Their position jibes with that of Rupert Roberts, president of Super Value Food Stores Limited, who has argued repeatedly that exempting breadbasket food items from VAT will leave supermarkets unable to reclaim millions of dollars in VAT input expenses and could cause many businesses to shut down or shed jobs due to cost increases that cannot be offset. He and other members of the Retail Grocers Association have said they are disappointed with the lack of progress made with the government on this point.
Exponential
Referring to retailers and the proposed exemption of breadbasket food items from VAT, which means they would sell both vatable and VAT-exempt items, Brash noted: "The challenge is knowing how much of the VAT they paid to buy their inputs they can claim back, and they can only claim back the VAT for inputs which go into making up the sales which are themselves vatable. If you are also selling things which are exempt you can't claim the VAT you would have paid on that input. So, for example, a retailer may be paying commercial rent and for electricity, and a range of other inputs, some of which they can claim back because they relate to a taxable supply (of goods sold), and some of which they cannot claim back. And trying to apportion your electricity bill between the things which are exempt and the things which are not, is a considerable challenge.
"So that's where compliance costs start going up, not by small increments but exponentially, and that's why we've said if you want to minimize compliance costs go for a lower rate and no exemptions," he said.
Shewan also highlighted the case of the general insurance industry, which had initially sought VAT exempt status in New Zealand, but ultimately determined this would have a negative impact on their business.
Another technical point highlighted by the consultants was the handling of bad debt under the draft legislation. Cash flow challenges could arise by forcing businesses to wait for an extended period to reclaim VAT paid on sales on which invoices ultimately went unpaid.

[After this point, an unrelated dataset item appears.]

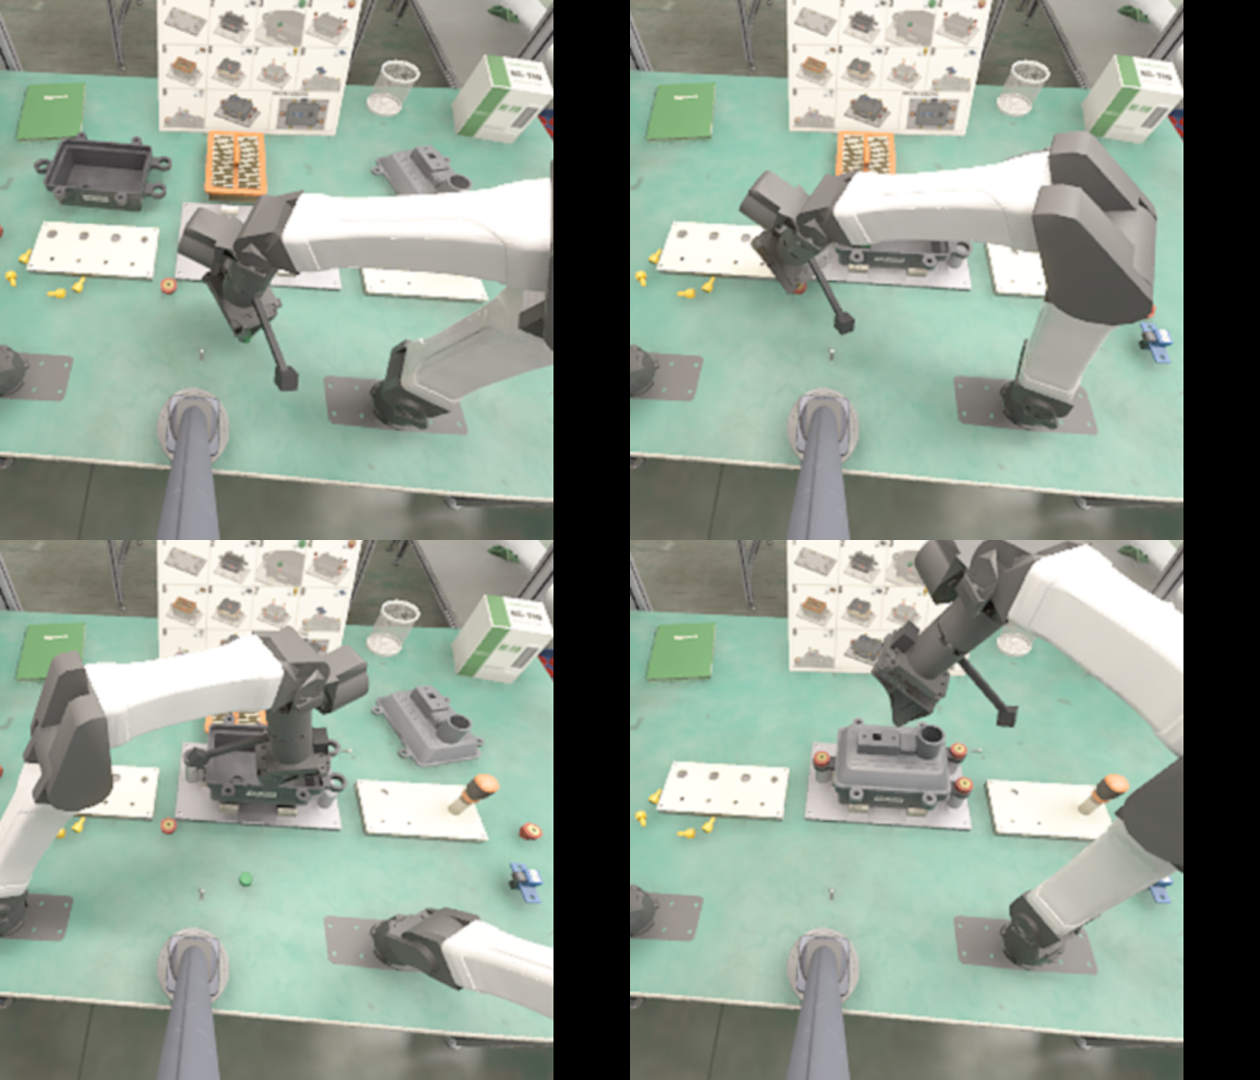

Shewan said: "We're simply going to be inviting the government to consider those points; it's not our role to tell them what to do, but hopefully our experience will benefit them. I would make the point that those quite technical and boring items, if not dealt with, are the ones that can cause a lot of grief. What you want with VAT is everyone paddling the same canoe in the same direction, not resisting, and that requires you to be accommodating in terms of some of these technical issues."
Gowon Bowe, co-chair of the Coalition for Responsible Taxation, which met with Brash and Shewan last week, told Guardian Business: "A lot of the issues they raised were no different to the issues in our October/November report. Compliance costs was the biggest issue. In their case (New Zealand) limited exemptions were given, and everything else was vatable. They said then the businesses didn't need elaborate systems and everything to make that sale was a VAT credit, so businesses didn't have the complexity. They said that would be a distinct difference in our case, given the way we are going down the path of a number of zero ratings and exemption; it would create more cumbersome calculations.
"They also said that by not having exemptions it enabled them to introduce VAT at 10 percent, although in their case they had a number of other taxes too. We said very explicitly that we hope everything they shared with us will be in their final report."
Brash and Shewan were invited to The Bahamas by the government to share their experience in New Zealand with the implementation of VAT, to offer observations on The Bahamas' preparedness for VAT, and to address any issues they see in the design of the legislation at present. Their report is expected to be completed by the time they depart tomorrow.
Shewan said he felt a July 1 implementation of VAT would be "extremely challenging" at this point for The Bahamas.
VAT was introduced in New Zealand in October 1986 at a rate of 10 percent. The most recent rate of VAT in New Zealand is 15 percent.